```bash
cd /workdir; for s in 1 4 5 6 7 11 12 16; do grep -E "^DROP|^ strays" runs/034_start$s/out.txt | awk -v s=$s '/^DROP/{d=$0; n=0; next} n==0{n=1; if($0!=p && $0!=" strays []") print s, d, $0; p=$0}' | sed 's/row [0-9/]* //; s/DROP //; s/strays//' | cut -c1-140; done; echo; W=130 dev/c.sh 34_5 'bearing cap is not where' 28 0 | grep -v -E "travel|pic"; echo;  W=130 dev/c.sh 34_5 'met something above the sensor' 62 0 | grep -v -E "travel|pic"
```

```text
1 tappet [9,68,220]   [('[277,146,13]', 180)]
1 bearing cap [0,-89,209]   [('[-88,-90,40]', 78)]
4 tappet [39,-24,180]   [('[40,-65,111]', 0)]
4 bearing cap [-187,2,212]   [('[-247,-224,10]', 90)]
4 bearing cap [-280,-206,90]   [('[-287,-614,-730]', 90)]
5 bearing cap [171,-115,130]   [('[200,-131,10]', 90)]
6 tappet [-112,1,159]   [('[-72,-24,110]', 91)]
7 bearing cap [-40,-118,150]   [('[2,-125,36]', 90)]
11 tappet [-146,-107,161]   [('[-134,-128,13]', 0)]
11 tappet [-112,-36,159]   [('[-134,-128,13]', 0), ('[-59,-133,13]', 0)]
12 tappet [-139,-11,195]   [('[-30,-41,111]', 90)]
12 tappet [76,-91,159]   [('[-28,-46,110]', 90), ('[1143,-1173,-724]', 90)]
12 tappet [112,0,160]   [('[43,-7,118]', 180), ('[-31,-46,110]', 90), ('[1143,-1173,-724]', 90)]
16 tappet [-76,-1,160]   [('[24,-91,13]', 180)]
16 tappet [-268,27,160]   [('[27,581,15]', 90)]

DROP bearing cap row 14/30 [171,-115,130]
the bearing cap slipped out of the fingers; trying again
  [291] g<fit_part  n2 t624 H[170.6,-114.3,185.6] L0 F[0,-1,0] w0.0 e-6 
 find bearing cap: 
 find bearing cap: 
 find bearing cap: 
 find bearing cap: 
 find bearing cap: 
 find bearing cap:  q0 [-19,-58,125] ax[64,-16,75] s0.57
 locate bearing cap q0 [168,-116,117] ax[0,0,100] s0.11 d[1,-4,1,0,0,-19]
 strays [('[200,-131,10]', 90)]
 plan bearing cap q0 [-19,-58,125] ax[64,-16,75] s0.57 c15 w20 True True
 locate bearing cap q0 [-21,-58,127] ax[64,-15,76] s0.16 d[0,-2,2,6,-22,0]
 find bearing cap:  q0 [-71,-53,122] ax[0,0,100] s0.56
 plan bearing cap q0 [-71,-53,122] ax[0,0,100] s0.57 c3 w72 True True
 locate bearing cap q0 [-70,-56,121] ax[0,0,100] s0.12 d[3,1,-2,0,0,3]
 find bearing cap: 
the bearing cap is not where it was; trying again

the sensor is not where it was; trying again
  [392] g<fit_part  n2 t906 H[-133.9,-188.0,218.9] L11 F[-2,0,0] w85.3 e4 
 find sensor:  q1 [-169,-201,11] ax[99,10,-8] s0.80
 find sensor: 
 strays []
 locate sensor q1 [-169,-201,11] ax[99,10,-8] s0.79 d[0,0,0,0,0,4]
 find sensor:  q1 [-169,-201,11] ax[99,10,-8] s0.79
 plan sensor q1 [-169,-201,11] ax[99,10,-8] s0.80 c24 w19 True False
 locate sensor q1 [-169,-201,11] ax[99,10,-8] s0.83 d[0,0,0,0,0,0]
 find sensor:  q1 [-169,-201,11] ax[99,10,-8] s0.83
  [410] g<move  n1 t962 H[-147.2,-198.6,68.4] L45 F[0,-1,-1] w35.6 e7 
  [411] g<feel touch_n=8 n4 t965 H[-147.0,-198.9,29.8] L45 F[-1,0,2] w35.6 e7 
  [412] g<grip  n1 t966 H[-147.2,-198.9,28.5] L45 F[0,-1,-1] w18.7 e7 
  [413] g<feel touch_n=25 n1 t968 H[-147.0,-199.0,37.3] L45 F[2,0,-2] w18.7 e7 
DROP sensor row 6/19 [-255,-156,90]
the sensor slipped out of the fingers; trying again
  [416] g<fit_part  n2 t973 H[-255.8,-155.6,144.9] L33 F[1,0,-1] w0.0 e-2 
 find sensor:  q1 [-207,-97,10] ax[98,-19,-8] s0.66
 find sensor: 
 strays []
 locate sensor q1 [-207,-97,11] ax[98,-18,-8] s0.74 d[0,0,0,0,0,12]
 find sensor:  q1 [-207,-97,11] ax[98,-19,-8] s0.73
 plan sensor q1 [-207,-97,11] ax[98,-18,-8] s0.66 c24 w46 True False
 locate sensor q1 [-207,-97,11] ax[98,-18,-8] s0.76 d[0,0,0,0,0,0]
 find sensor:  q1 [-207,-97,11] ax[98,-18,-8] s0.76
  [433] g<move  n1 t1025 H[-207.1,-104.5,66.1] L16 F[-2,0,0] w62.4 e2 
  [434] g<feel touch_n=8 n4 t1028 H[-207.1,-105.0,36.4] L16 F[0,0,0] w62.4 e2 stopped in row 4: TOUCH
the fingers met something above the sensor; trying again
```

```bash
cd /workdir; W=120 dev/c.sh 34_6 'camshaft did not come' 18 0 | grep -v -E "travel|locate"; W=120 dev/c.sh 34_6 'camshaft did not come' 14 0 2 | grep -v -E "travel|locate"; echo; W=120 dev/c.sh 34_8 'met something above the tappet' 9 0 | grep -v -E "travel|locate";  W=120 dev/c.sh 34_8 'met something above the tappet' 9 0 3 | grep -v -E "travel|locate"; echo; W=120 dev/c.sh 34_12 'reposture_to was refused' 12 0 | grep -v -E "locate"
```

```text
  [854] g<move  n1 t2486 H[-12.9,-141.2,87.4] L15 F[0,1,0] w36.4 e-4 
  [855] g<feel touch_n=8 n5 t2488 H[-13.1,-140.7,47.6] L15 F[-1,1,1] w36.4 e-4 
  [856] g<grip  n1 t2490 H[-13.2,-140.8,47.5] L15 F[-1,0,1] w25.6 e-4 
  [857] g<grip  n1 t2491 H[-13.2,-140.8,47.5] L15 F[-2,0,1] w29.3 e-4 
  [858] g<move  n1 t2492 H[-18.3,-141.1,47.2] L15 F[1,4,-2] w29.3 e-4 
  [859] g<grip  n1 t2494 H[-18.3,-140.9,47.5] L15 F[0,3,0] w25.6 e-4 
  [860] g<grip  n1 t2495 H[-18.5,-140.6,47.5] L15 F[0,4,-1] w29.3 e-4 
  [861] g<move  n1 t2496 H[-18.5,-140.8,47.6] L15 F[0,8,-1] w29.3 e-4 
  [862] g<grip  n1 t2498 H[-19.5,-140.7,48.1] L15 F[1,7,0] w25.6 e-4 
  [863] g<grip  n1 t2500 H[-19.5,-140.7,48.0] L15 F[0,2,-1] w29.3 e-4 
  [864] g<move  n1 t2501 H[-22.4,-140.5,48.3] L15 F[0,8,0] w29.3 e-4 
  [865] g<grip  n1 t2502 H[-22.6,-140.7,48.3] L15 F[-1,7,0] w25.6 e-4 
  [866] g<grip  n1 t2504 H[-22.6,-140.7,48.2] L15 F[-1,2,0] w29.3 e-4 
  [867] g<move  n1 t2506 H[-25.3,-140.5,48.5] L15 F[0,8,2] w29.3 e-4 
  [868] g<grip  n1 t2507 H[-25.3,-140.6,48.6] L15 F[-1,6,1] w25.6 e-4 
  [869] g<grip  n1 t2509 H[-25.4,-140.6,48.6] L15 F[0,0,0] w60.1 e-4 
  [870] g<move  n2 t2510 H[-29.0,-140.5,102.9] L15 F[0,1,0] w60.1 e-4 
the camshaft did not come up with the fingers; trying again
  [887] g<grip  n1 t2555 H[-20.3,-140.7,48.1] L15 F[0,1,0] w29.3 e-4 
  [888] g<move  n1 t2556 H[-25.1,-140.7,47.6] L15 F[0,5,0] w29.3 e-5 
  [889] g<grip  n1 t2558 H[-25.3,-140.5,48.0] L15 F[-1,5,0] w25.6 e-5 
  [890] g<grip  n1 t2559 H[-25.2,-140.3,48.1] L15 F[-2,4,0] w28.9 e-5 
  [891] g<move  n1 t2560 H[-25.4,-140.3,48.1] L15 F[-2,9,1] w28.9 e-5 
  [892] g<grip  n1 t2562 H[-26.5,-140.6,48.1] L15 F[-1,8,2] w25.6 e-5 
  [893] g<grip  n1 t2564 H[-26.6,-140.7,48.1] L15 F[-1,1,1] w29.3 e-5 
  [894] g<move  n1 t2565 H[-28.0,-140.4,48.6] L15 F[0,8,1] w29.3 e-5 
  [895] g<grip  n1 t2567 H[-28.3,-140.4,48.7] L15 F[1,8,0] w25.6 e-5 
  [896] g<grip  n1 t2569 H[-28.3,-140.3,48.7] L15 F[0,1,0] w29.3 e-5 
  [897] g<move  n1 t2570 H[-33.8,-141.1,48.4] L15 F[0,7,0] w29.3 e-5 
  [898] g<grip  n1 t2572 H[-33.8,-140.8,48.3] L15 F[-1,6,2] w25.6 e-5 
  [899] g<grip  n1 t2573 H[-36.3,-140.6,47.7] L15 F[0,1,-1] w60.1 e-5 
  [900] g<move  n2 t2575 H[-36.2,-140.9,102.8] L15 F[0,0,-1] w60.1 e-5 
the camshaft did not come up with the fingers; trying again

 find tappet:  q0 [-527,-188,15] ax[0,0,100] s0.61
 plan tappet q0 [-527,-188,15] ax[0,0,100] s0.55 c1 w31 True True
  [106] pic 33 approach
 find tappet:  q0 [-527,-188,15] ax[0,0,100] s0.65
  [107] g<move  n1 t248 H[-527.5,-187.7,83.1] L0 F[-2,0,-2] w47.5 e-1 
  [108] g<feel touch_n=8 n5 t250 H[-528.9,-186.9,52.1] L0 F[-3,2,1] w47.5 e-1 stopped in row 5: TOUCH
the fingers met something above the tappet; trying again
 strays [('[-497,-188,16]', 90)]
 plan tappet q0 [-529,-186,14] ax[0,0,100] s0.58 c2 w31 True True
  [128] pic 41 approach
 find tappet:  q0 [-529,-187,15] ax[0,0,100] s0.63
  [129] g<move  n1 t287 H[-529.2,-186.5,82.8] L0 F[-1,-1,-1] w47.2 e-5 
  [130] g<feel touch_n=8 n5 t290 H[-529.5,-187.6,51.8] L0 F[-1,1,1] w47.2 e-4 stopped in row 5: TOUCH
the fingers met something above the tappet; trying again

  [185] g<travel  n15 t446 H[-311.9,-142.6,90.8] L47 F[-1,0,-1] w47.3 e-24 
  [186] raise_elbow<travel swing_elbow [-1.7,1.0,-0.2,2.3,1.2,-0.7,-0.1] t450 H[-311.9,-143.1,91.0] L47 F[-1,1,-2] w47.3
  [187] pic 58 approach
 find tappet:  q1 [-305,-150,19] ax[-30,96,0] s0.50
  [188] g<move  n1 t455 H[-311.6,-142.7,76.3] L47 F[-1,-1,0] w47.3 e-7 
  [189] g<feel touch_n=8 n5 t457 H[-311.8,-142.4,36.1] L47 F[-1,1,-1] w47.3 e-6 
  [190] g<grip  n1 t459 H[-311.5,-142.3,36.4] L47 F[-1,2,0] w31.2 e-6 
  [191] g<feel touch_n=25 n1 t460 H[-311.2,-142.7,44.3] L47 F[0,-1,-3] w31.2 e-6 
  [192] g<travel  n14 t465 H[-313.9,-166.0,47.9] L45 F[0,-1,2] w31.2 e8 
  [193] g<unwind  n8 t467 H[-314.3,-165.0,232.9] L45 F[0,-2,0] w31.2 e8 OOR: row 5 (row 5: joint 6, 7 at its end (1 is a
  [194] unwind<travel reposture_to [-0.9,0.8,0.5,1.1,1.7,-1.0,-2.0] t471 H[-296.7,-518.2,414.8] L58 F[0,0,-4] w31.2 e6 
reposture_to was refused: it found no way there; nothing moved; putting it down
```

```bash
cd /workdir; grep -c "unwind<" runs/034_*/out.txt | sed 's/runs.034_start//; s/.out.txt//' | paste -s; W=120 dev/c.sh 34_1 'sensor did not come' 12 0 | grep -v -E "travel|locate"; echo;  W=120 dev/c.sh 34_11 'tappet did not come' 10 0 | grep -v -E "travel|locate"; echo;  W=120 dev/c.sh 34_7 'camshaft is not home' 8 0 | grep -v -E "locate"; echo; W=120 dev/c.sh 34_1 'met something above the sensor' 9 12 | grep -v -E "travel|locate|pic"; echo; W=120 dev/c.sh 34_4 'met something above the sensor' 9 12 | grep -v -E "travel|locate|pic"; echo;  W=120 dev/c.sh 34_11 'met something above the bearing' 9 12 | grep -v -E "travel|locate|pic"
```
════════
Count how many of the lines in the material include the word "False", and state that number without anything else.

2